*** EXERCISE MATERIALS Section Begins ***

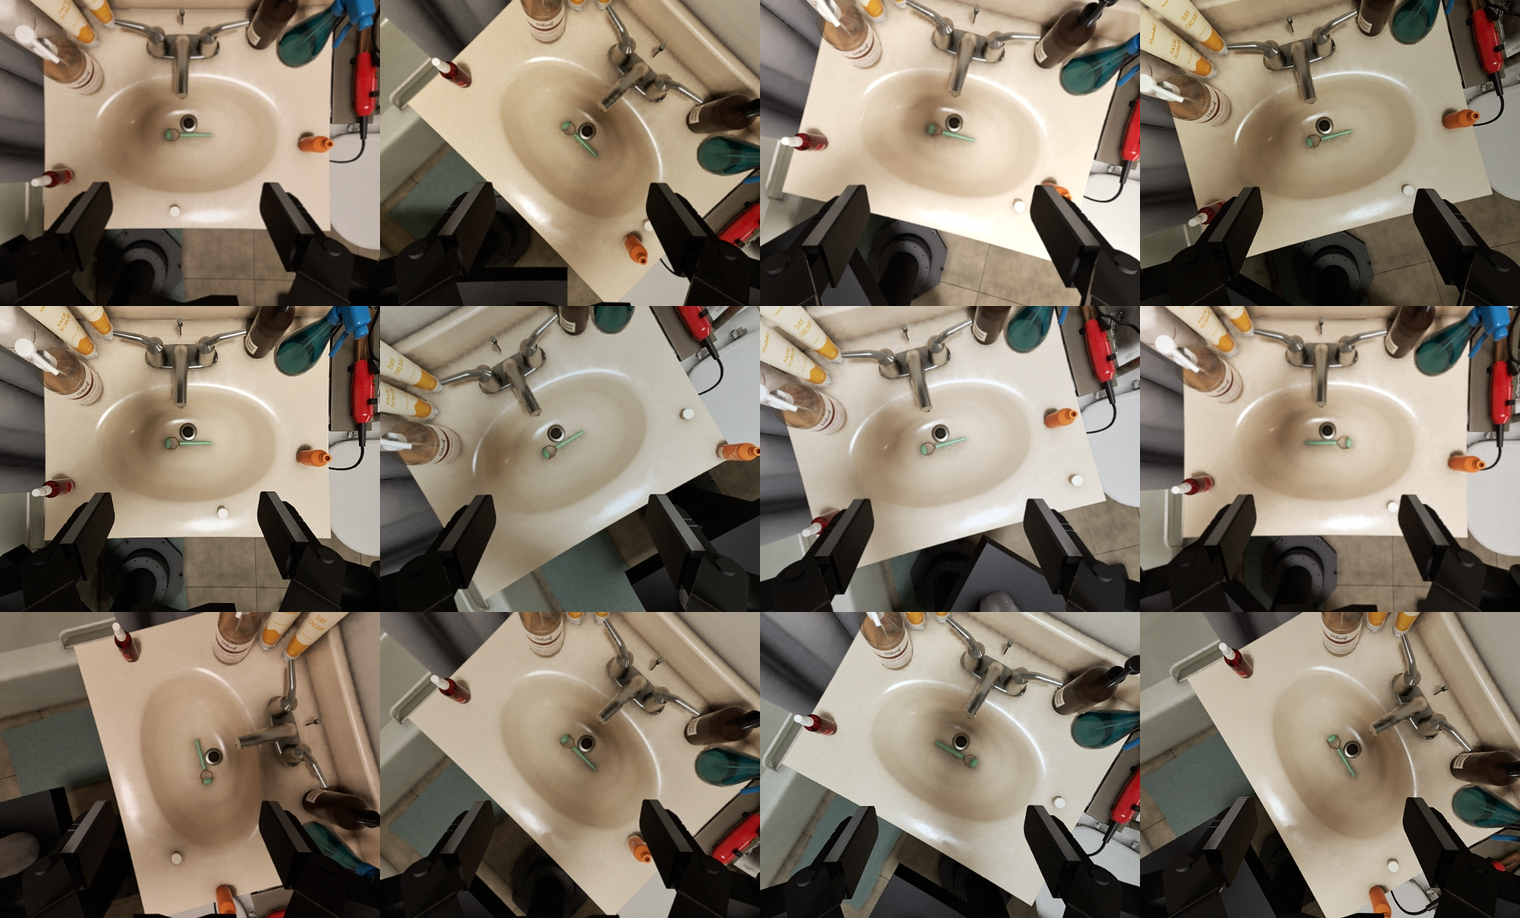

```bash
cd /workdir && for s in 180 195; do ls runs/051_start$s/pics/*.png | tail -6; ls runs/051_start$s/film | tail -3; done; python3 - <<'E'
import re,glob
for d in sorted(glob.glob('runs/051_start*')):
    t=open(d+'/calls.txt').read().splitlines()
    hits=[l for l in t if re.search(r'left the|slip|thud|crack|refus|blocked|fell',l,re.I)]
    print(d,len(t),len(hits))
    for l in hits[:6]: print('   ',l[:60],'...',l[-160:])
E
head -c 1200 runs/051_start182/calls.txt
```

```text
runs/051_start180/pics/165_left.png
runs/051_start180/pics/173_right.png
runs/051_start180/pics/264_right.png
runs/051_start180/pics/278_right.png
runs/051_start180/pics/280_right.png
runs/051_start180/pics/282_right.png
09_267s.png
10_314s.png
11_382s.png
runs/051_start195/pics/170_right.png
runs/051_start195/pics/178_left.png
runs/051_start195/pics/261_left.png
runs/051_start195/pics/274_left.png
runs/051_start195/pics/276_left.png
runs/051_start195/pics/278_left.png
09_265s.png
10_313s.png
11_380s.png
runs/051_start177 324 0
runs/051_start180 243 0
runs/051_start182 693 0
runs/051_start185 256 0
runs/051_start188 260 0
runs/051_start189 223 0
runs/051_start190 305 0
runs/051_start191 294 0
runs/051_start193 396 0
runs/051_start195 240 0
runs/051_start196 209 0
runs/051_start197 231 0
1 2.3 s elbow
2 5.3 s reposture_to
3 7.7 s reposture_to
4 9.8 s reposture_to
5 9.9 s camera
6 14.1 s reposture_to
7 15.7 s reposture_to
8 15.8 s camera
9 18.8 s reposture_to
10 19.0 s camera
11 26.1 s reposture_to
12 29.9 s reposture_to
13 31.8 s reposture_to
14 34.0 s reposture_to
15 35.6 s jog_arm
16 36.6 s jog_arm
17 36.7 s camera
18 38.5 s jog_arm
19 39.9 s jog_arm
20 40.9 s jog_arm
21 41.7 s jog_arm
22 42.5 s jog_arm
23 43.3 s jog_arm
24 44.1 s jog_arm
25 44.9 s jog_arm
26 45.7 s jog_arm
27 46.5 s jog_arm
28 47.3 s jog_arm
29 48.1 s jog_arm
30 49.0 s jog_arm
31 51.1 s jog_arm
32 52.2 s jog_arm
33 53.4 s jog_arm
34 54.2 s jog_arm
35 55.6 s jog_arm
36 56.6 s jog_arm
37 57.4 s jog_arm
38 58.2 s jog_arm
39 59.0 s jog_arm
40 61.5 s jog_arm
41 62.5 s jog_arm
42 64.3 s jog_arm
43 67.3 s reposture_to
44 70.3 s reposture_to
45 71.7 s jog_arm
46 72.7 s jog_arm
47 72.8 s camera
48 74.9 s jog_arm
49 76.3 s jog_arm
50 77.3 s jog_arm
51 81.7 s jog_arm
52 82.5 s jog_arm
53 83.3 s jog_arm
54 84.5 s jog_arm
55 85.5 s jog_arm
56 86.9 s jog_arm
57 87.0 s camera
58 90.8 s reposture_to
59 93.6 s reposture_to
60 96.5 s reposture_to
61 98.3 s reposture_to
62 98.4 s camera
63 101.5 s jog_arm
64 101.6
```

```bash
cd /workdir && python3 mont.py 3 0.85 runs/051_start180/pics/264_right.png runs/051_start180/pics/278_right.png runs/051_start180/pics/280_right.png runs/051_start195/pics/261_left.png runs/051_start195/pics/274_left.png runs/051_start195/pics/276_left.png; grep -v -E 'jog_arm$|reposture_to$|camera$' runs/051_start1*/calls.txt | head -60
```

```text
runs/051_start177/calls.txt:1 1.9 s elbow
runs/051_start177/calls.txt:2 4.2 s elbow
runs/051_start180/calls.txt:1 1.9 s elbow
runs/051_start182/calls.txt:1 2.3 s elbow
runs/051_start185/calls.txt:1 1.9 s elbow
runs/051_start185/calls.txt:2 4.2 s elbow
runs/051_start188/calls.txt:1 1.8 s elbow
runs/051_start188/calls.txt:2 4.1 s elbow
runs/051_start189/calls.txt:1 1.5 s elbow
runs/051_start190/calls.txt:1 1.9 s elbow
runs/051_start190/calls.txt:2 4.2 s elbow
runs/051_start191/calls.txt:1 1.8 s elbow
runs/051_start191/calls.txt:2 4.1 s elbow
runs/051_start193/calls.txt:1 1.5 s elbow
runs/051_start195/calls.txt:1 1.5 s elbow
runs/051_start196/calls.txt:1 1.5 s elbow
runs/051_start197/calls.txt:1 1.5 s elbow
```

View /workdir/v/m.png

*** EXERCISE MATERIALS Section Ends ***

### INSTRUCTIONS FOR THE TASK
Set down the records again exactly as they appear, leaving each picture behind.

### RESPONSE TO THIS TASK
```bash
cd /workdir && for s in 180 195; do ls runs/051_start$s/pics/*.png | tail -6; ls runs/051_start$s/film | tail -3; done; python3 - <<'E'
import re,glob
for d in sorted(glob.glob('runs/051_start*')):
    t=open(d+'/calls.txt').read().splitlines()
    hits=[l for l in t if re.search(r'left the|slip|thud|crack|refus|blocked|fell',l,re.I)]
    print(d,len(t),len(hits))
    for l in hits[:6]: print('   ',l[:60],'...',l[-160:])
E
head -c 1200 runs/051_start182/calls.txt
```

```text
runs/051_start180/pics/165_left.png
runs/051_start180/pics/173_right.png
runs/051_start180/pics/264_right.png
runs/051_start180/pics/278_right.png
runs/051_start180/pics/280_right.png
runs/051_start180/pics/282_right.png
09_267s.png
10_314s.png
11_382s.png
runs/051_start195/pics/170_right.png
runs/051_start195/pics/178_left.png
runs/051_start195/pics/261_left.png
runs/051_start195/pics/274_left.png
runs/051_start195/pics/276_left.png
runs/051_start195/pics/278_left.png
09_265s.png
10_313s.png
11_380s.png
runs/051_start177 324 0
runs/051_start180 243 0
runs/051_start182 693 0
runs/051_start185 256 0
runs/051_start188 260 0
runs/051_start189 223 0
runs/051_start190 305 0
runs/051_start191 294 0
runs/051_start193 396 0
runs/051_start195 240 0
runs/051_start196 209 0
runs/051_start197 231 0
1 2.3 s elbow
2 5.3 s reposture_to
3 7.7 s reposture_to
4 9.8 s reposture_to
5 9.9 s camera
6 14.1 s reposture_to
7 15.7 s reposture_to
8 15.8 s camera
9 18.8 s reposture_to
10 19.0 s camera
11 26.1 s reposture_to
12 29.9 s reposture_to
13 31.8 s reposture_to
14 34.0 s reposture_to
15 35.6 s jog_arm
16 36.6 s jog_arm
17 36.7 s camera
18 38.5 s jog_arm
19 39.9 s jog_arm
20 40.9 s jog_arm
21 41.7 s jog_arm
22 42.5 s jog_arm
23 43.3 s jog_arm
24 44.1 s jog_arm
25 44.9 s jog_arm
26 45.7 s jog_arm
27 46.5 s jog_arm
28 47.3 s jog_arm
29 48.1 s jog_arm
30 49.0 s jog_arm
31 51.1 s jog_arm
32 52.2 s jog_arm
33 53.4 s jog_arm
34 54.2 s jog_arm
35 55.6 s jog_arm
36 56.6 s jog_arm
37 57.4 s jog_arm
38 58.2 s jog_arm
39 59.0 s jog_arm
40 61.5 s jog_arm
41 62.5 s jog_arm
42 64.3 s jog_arm
43 67.3 s reposture_to
44 70.3 s reposture_to
45 71.7 s jog_arm
46 72.7 s jog_arm
47 72.8 s camera
48 74.9 s jog_arm
49 76.3 s jog_arm
50 77.3 s jog_arm
51 81.7 s jog_arm
52 82.5 s jog_arm
53 83.3 s jog_arm
54 84.5 s jog_arm
55 85.5 s jog_arm
56 86.9 s jog_arm
57 87.0 s camera
58 90.8 s reposture_to
59 93.6 s reposture_to
60 96.5 s reposture_to
61 98.3 s reposture_to
62 98.4 s camera
63 101.5 s jog_arm
64 101.6
```

```bash
cd /workdir && python3 mont.py 3 0.85 runs/051_start180/pics/264_right.png runs/051_start180/pics/278_right.png runs/051_start180/pics/280_right.png runs/051_start195/pics/261_left.png runs/051_start195/pics/274_left.png runs/051_start195/pics/276_left.png; grep -v -E 'jog_arm$|reposture_to$|camera$' runs/051_start1*/calls.txt | head -60
```

```text
runs/051_start177/calls.txt:1 1.9 s elbow
runs/051_start177/calls.txt:2 4.2 s elbow
runs/051_start180/calls.txt:1 1.9 s elbow
runs/051_start182/calls.txt:1 2.3 s elbow
runs/051_start185/calls.txt:1 1.9 s elbow
runs/051_start185/calls.txt:2 4.2 s elbow
runs/051_start188/calls.txt:1 1.8 s elbow
runs/051_start188/calls.txt:2 4.1 s elbow
runs/051_start189/calls.txt:1 1.5 s elbow
runs/051_start190/calls.txt:1 1.9 s elbow
runs/051_start190/calls.txt:2 4.2 s elbow
runs/051_start191/calls.txt:1 1.8 s elbow
runs/051_start191/calls.txt:2 4.1 s elbow
runs/051_start193/calls.txt:1 1.5 s elbow
runs/051_start195/calls.txt:1 1.5 s elbow
runs/051_start196/calls.txt:1 1.5 s elbow
runs/051_start197/calls.txt:1 1.5 s elbow
```

View /workdir/v/m.png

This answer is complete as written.